Characterization of the Substituted N-Triazole Oxindole TROX-1, a Small-Molecule, State-Dependent Inhibitor of Cav2 Calcium Channels

Biological, genetic, and clinical evidence provide validation for N-type calcium channels (CaV2.2) as therapeutic targets for chronic pain. A state-dependent CaV2.2 inhibitor may provide an improved therapeutic window over ziconotide, the peptidyl CaV2.2 inhibitor used clinically. Supporting this notion, we recently reported that in preclinical models, the state-dependent CaV2 inhibitor (3R)-5-(3-chloro-4-fluorophenyl)-3-methyl-3-(pyrimidin-5-ylmethyl)-1-(1H-1,2,4-triazol-3-yl)-1,3-dihydro-2H-indol-2-one (TROX-1) has an improved therapeutic window compared with ziconotide. Here we characterize TROX-1 inhibition of Cav2.2 channels in more detail. When channels are biased toward open/inactivated states by depolarizing the membrane potential under voltage-clamp electrophysiology, TROX-1 inhibits CaV2.2 channels with an IC50of 0.11 μM. The voltage dependence of CaV2.2 inhibition was examined using automated electrophysiology. TROX-1 IC50values were 4.2, 0.90, and 0.36 μM at −110, −90, and −70 mV, respectively. TROX-1 displayed use-dependent inhibition of CaV2.2 with a 10-fold IC50separation between first (27 μM) and last (2.7 μM) pulses in a train.
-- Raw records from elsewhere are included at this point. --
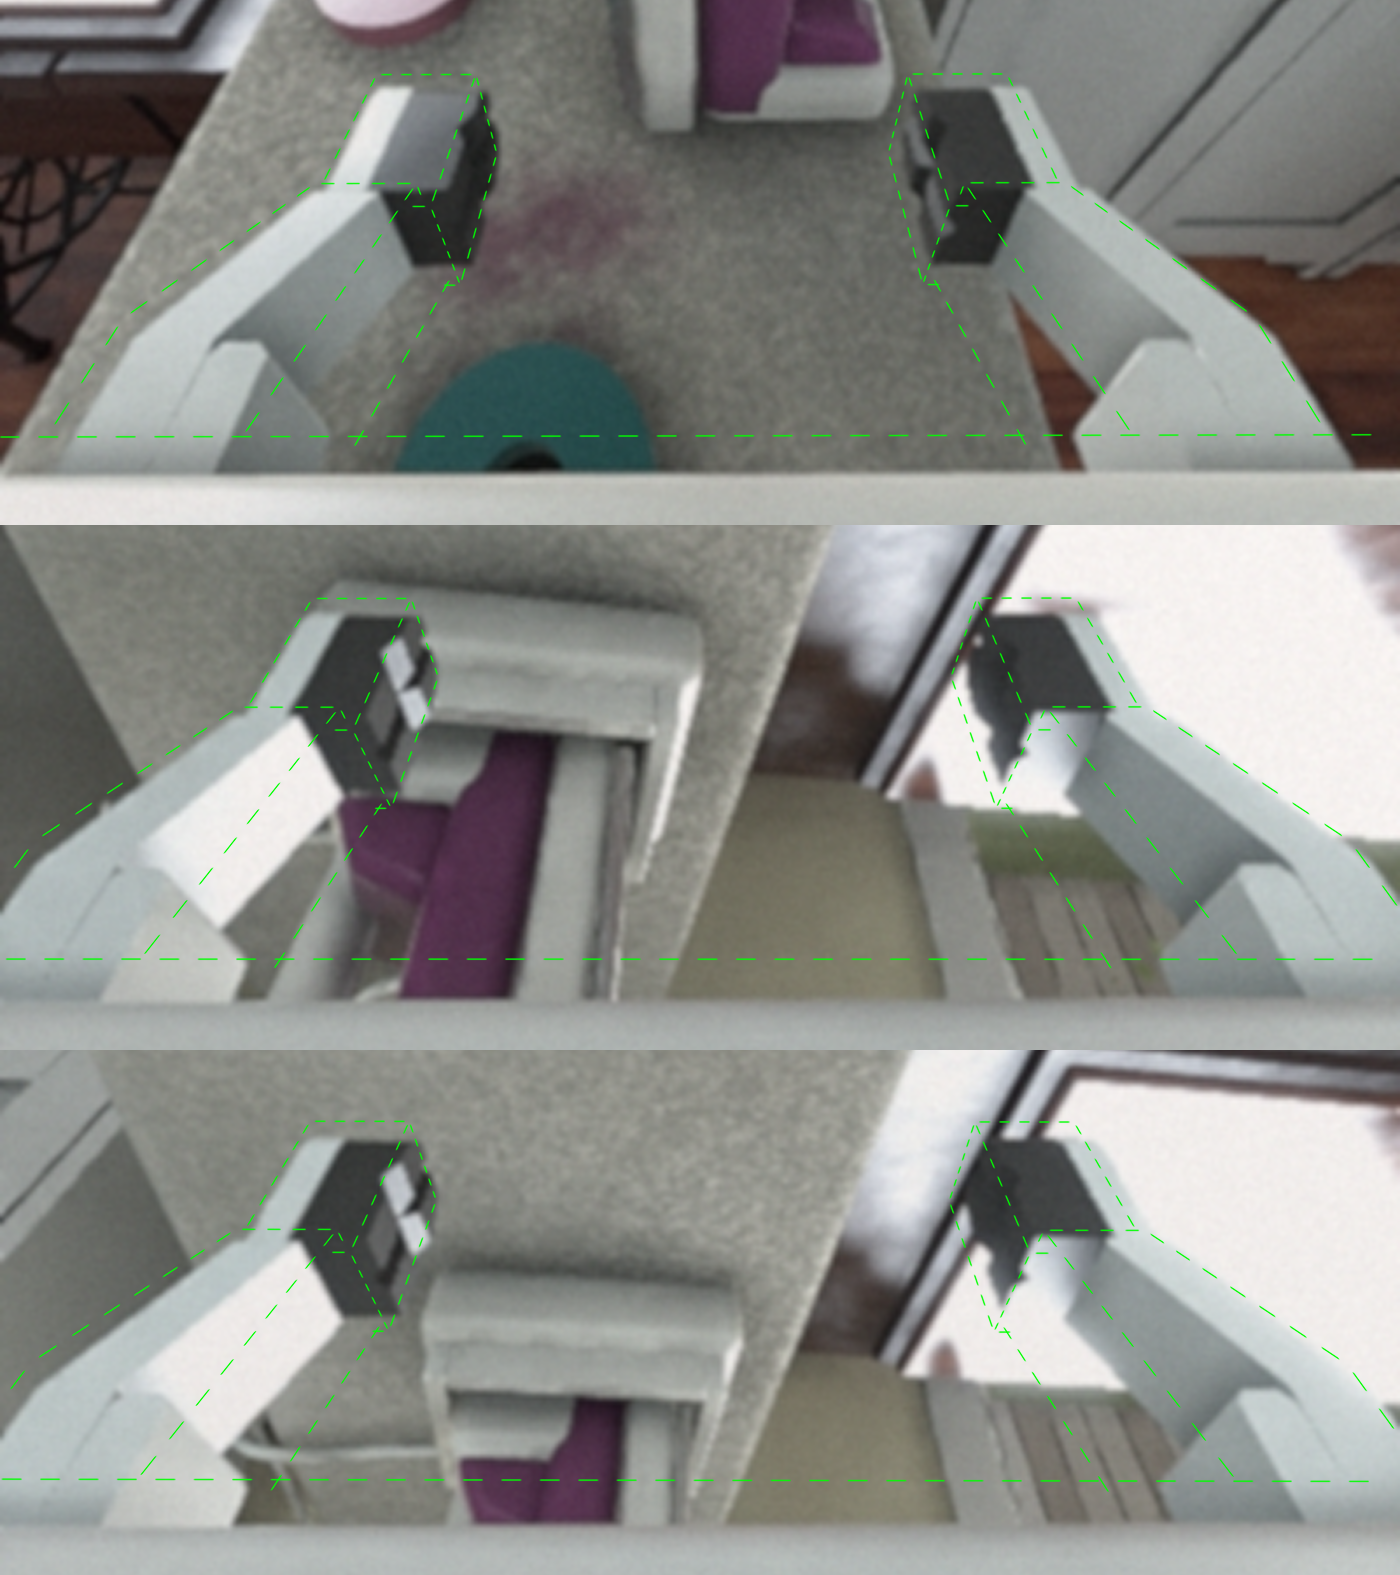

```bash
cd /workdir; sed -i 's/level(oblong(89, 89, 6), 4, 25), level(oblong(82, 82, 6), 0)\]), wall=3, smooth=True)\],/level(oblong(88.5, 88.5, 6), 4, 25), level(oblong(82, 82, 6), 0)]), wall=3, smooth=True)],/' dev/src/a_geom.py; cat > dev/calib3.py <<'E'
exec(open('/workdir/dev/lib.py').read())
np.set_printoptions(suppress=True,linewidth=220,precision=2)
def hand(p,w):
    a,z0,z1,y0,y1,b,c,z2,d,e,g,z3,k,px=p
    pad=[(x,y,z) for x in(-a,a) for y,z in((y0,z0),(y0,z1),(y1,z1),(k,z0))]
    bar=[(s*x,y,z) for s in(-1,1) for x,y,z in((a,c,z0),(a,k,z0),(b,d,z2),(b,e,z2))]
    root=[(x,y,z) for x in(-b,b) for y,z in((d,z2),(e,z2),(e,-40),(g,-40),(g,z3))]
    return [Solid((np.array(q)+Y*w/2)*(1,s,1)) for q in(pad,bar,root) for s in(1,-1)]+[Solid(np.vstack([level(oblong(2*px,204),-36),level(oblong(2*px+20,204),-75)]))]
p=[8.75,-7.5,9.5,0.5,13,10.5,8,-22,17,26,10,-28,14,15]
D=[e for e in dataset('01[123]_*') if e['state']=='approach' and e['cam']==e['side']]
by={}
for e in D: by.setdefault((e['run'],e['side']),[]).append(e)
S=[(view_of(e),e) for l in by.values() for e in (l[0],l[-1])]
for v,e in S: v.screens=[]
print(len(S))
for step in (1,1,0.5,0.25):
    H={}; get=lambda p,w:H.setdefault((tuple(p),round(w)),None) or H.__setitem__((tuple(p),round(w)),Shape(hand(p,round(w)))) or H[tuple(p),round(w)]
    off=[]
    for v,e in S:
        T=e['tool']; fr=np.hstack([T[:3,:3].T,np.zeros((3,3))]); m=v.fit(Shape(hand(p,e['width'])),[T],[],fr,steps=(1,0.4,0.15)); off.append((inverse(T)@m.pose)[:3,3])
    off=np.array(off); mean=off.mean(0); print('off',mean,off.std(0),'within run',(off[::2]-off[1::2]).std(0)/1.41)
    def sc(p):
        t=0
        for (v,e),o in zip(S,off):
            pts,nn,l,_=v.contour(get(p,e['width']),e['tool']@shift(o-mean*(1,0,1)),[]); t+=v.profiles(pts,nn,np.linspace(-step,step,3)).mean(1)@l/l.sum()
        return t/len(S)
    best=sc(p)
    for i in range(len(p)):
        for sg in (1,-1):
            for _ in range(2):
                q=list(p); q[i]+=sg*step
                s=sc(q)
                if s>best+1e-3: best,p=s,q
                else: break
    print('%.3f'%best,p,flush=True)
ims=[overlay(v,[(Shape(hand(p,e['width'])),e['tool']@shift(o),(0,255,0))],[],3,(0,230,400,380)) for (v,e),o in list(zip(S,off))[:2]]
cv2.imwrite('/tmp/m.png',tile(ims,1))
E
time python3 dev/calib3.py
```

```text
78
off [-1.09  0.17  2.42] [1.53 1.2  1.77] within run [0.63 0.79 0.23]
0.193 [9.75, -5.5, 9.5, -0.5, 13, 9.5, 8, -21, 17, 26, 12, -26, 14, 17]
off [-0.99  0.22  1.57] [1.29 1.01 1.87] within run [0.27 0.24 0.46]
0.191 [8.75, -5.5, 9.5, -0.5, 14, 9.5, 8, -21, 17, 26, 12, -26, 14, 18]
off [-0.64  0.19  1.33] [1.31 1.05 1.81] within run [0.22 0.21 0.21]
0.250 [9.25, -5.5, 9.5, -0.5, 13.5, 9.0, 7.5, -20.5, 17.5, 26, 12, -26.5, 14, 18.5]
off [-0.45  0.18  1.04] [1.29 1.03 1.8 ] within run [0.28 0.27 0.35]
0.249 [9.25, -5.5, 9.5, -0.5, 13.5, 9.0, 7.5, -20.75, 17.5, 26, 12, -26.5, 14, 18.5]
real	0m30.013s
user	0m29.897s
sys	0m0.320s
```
In a fluorescence-based calcium influx assay, TROX-1 inhibited CaV2.2 channels with an IC50of 9.5 μM under hyperpolarized conditions and 0.69 μM under depolarized conditions. Finally, TROX-1 potency was examined across the CaV2 subfamily. Depolarized IC50values were 0.29, 0.19, and 0.28 μM by manual electrophysiology using matched conditions and 1.8, 0.69, and 1.1 μM by calcium influx for CaV2.1, CaV2.2, and CaV2.3, respectively. Together, these in vitro data support the idea that a state-dependent, non–subtype-selective CaV2 channel inhibitor can achieve an improved therapeutic window over the relatively state-independent CaV2.2-selective inhibitor ziconotide in preclinical models of chronic pain.